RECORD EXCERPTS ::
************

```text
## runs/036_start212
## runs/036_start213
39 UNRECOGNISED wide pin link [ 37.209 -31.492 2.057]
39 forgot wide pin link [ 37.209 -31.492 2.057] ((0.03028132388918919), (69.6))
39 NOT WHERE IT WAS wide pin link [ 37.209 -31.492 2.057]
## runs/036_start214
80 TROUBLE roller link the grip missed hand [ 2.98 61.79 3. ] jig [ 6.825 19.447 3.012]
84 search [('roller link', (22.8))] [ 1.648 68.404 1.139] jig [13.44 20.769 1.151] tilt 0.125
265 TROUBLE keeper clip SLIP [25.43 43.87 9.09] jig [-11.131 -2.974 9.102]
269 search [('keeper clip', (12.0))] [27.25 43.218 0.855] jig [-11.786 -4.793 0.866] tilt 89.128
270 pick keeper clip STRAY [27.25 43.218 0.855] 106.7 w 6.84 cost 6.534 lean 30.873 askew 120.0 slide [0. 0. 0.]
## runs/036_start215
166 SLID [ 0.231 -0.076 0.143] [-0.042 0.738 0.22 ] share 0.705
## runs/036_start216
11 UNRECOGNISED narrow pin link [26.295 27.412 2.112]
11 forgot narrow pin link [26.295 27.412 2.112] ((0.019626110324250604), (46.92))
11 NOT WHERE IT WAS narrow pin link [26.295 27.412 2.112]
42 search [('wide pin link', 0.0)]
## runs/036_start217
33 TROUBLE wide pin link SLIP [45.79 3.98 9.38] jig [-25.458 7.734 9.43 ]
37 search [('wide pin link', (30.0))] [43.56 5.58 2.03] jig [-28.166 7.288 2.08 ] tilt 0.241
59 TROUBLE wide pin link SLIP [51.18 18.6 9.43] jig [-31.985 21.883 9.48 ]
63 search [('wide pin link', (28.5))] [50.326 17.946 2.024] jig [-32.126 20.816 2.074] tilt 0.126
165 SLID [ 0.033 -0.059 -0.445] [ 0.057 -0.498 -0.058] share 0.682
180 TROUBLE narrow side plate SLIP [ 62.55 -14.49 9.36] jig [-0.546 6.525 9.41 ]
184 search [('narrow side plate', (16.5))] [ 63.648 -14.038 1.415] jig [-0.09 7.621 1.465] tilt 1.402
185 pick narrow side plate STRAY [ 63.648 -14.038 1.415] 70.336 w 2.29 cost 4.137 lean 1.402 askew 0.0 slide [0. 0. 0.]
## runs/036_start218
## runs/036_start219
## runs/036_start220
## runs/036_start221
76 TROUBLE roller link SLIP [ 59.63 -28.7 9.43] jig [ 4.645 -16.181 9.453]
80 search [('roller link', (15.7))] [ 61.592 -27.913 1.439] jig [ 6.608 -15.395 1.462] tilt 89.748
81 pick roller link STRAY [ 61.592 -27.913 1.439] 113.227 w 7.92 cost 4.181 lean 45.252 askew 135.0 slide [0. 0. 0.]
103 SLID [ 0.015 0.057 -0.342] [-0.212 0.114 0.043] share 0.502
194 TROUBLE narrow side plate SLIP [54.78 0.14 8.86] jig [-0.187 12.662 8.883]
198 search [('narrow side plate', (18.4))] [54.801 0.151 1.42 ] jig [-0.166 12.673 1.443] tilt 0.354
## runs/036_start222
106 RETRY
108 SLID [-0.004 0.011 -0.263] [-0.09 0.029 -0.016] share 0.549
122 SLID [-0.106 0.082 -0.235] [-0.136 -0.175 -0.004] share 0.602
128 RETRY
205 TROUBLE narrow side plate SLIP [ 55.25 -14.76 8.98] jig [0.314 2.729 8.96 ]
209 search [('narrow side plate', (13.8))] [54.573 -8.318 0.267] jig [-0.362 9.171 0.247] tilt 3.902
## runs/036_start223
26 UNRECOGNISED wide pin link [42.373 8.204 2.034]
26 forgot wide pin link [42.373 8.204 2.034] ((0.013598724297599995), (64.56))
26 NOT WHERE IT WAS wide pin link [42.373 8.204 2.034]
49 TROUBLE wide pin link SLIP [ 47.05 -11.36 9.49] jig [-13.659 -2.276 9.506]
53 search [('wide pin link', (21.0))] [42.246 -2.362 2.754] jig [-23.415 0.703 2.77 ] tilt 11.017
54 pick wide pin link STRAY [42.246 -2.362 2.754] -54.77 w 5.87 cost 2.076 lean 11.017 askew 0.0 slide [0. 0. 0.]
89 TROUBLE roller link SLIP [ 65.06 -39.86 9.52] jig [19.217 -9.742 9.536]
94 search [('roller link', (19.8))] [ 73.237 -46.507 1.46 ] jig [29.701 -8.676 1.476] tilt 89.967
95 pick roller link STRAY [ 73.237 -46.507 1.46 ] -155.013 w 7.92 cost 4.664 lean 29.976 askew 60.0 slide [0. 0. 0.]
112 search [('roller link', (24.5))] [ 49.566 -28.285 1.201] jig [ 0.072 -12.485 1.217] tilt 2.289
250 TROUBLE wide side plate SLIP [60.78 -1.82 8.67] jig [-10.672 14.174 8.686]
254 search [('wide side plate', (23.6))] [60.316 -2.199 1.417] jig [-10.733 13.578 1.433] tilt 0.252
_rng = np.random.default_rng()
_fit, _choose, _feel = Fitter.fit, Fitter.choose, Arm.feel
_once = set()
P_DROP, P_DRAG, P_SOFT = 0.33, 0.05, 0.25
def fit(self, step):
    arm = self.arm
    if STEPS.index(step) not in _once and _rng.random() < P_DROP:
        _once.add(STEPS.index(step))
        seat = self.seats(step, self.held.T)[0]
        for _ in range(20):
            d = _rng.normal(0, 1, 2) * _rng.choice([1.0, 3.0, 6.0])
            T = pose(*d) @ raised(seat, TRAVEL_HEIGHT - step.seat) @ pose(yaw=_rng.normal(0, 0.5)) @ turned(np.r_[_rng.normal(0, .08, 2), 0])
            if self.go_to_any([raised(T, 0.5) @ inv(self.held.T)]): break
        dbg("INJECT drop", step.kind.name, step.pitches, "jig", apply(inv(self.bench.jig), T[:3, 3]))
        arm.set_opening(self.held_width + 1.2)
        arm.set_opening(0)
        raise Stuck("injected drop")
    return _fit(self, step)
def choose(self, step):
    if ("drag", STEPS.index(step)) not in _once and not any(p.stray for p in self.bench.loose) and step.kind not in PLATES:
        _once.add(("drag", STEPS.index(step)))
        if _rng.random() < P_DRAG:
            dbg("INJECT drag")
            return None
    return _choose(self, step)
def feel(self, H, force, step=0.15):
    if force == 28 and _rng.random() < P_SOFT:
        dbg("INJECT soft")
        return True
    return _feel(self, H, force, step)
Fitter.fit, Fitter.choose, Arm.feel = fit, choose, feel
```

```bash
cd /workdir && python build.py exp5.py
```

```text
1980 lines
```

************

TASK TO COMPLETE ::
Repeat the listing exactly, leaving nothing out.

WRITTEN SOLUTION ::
```text
## runs/036_start212
## runs/036_start213
39 UNRECOGNISED wide pin link [ 37.209 -31.492 2.057]
39 forgot wide pin link [ 37.209 -31.492 2.057] ((0.03028132388918919), (69.6))
39 NOT WHERE IT WAS wide pin link [ 37.209 -31.492 2.057]
## runs/036_start214
80 TROUBLE roller link the grip missed hand [ 2.98 61.79 3. ] jig [ 6.825 19.447 3.012]
84 search [('roller link', (22.8))] [ 1.648 68.404 1.139] jig [13.44 20.769 1.151] tilt 0.125
265 TROUBLE keeper clip SLIP [25.43 43.87 9.09] jig [-11.131 -2.974 9.102]
269 search [('keeper clip', (12.0))] [27.25 43.218 0.855] jig [-11.786 -4.793 0.866] tilt 89.128
270 pick keeper clip STRAY [27.25 43.218 0.855] 106.7 w 6.84 cost 6.534 lean 30.873 askew 120.0 slide [0. 0. 0.]
## runs/036_start215
166 SLID [ 0.231 -0.076 0.143] [-0.042 0.738 0.22 ] share 0.705
## runs/036_start216
11 UNRECOGNISED narrow pin link [26.295 27.412 2.112]
11 forgot narrow pin link [26.295 27.412 2.112] ((0.019626110324250604), (46.92))
11 NOT WHERE IT WAS narrow pin link [26.295 27.412 2.112]
42 search [('wide pin link', 0.0)]
## runs/036_start217
33 TROUBLE wide pin link SLIP [45.79 3.98 9.38] jig [-25.458 7.734 9.43 ]
37 search [('wide pin link', (30.0))] [43.56 5.58 2.03] jig [-28.166 7.288 2.08 ] tilt 0.241
59 TROUBLE wide pin link SLIP [51.18 18.6 9.43] jig [-31.985 21.883 9.48 ]
63 search [('wide pin link', (28.5))] [50.326 17.946 2.024] jig [-32.126 20.816 2.074] tilt 0.126
165 SLID [ 0.033 -0.059 -0.445] [ 0.057 -0.498 -0.058] share 0.682
180 TROUBLE narrow side plate SLIP [ 62.55 -14.49 9.36] jig [-0.546 6.525 9.41 ]
184 search [('narrow side plate', (16.5))] [ 63.648 -14.038 1.415] jig [-0.09 7.621 1.465] tilt 1.402
185 pick narrow side plate STRAY [ 63.648 -14.038 1.415] 70.336 w 2.29 cost 4.137 lean 1.402 askew 0.0 slide [0. 0. 0.]
## runs/036_start218
## runs/036_start219
## runs/036_start220
## runs/036_start221
76 TROUBLE roller link SLIP [ 59.63 -28.7 9.43] jig [ 4.645 -16.181 9.453]
80 search [('roller link', (15.7))] [ 61.592 -27.913 1.439] jig [ 6.608 -15.395 1.462] tilt 89.748
81 pick roller link STRAY [ 61.592 -27.913 1.439] 113.227 w 7.92 cost 4.181 lean 45.252 askew 135.0 slide [0. 0. 0.]
103 SLID [ 0.015 0.057 -0.342] [-0.212 0.114 0.043] share 0.502
194 TROUBLE narrow side plate SLIP [54.78 0.14 8.86] jig [-0.187 12.662 8.883]
198 search [('narrow side plate', (18.4))] [54.801 0.151 1.42 ] jig [-0.166 12.673 1.443] tilt 0.354
## runs/036_start222
106 RETRY
108 SLID [-0.004 0.011 -0.263] [-0.09 0.029 -0.016] share 0.549
122 SLID [-0.106 0.082 -0.235] [-0.136 -0.175 -0.004] share 0.602
128 RETRY
205 TROUBLE narrow side plate SLIP [ 55.25 -14.76 8.98] jig [0.314 2.729 8.96 ]
209 search [('narrow side plate', (13.8))] [54.573 -8.318 0.267] jig [-0.362 9.171 0.247] tilt 3.902
## runs/036_start223
26 UNRECOGNISED wide pin link [42.373 8.204 2.034]
26 forgot wide pin link [42.373 8.204 2.034] ((0.013598724297599995), (64.56))
26 NOT WHERE IT WAS wide pin link [42.373 8.204 2.034]
49 TROUBLE wide pin link SLIP [ 47.05 -11.36 9.49] jig [-13.659 -2.276 9.506]
53 search [('wide pin link', (21.0))] [42.246 -2.362 2.754] jig [-23.415 0.703 2.77 ] tilt 11.017
54 pick wide pin link STRAY [42.246 -2.362 2.754] -54.77 w 5.87 cost 2.076 lean 11.017 askew 0.0 slide [0. 0. 0.]
89 TROUBLE roller link SLIP [ 65.06 -39.86 9.52] jig [19.217 -9.742 9.536]
94 search [('roller link', (19.8))] [ 73.237 -46.507 1.46 ] jig [29.701 -8.676 1.476] tilt 89.967
95 pick roller link STRAY [ 73.237 -46.507 1.46 ] -155.013 w 7.92 cost 4.664 lean 29.976 askew 60.0 slide [0. 0. 0.]
112 search [('roller link', (24.5))] [ 49.566 -28.285 1.201] jig [ 0.072 -12.485 1.217] tilt 2.289
250 TROUBLE wide side plate SLIP [60.78 -1.82 8.67] jig [-10.672 14.174 8.686]
254 search [('wide side plate', (23.6))] [60.316 -2.199 1.417] jig [-10.733 13.578 1.433] tilt 0.252
_rng = np.random.default_rng()
_fit, _choose, _feel = Fitter.fit, Fitter.choose, Arm.feel
_once = set()
P_DROP, P_DRAG, P_SOFT = 0.33, 0.05, 0.25
def fit(self, step):
    arm = self.arm
    if STEPS.index(step) not in _once and _rng.random() < P_DROP:
        _once.add(STEPS.index(step))
        seat = self.seats(step, self.held.T)[0]
        for _ in range(20):
            d = _rng.normal(0, 1, 2) * _rng.choice([1.0, 3.0, 6.0])
            T = pose(*d) @ raised(seat, TRAVEL_HEIGHT - step.seat) @ pose(yaw=_rng.normal(0, 0.5)) @ turned(np.r_[_rng.normal(0, .08, 2), 0])
            if self.go_to_any([raised(T, 0.5) @ inv(self.held.T)]): break
        dbg("INJECT drop", step.kind.name, step.pitches, "jig", apply(inv(self.bench.jig), T[:3, 3]))
        arm.set_opening(self.held_width + 1.2)
        arm.set_opening(0)
        raise Stuck("injected drop")
    return _fit(self, step)
def choose(self, step):
    if ("drag", STEPS.index(step)) not in _once and not any(p.stray for p in self.bench.loose) and step.kind not in PLATES:
        _once.add(("drag", STEPS.index(step)))
        if _rng.random() < P_DRAG:
            dbg("INJECT drag")
            return None
    return _choose(self, step)
def feel(self, H, force, step=0.15):
    if force == 28 and _rng.random() < P_SOFT:
        dbg("INJECT soft")
        return True
    return _feel(self, H, force, step)
Fitter.fit, Fitter.choose, Arm.feel = fit, choose, feel
```

```bash
cd /workdir && python build.py exp5.py
```

```text
1980 lines
```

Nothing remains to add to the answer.